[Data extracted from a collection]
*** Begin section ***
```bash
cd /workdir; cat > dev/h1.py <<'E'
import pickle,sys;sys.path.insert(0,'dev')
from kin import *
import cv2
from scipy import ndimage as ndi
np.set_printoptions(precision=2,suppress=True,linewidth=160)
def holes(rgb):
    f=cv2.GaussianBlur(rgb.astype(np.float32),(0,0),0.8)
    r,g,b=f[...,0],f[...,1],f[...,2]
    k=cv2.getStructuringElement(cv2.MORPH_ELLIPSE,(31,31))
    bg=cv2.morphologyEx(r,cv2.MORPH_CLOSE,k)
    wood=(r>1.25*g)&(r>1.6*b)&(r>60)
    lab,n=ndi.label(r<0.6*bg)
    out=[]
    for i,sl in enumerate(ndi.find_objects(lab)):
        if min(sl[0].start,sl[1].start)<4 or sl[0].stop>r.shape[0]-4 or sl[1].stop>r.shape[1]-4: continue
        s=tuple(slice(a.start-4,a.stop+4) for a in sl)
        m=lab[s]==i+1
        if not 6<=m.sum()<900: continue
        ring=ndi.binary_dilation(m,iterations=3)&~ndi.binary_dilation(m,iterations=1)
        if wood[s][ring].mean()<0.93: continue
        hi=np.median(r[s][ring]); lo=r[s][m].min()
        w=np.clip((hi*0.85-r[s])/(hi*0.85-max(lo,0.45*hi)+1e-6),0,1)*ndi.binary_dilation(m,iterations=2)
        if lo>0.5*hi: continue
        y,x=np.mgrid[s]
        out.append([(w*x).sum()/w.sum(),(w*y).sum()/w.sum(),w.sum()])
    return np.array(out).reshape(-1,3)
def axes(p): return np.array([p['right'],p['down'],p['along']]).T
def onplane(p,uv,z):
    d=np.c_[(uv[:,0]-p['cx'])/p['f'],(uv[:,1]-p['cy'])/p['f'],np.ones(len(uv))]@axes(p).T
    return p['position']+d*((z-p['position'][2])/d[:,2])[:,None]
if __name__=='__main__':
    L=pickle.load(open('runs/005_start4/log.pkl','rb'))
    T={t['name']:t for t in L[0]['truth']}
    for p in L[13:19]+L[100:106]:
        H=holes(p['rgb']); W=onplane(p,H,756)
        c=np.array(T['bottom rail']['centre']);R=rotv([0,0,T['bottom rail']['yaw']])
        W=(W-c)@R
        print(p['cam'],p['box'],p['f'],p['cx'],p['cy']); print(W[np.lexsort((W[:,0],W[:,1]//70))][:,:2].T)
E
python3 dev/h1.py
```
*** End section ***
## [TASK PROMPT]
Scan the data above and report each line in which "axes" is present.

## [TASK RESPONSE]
def axes(p): return np.array([p['right'],p['down'],p['along']]).T
    d=np.c_[(uv[:,0]-p['cx'])/p['f'],(uv[:,1]-p['cy'])/p['f'],np.ones(len(uv))]@axes(p).T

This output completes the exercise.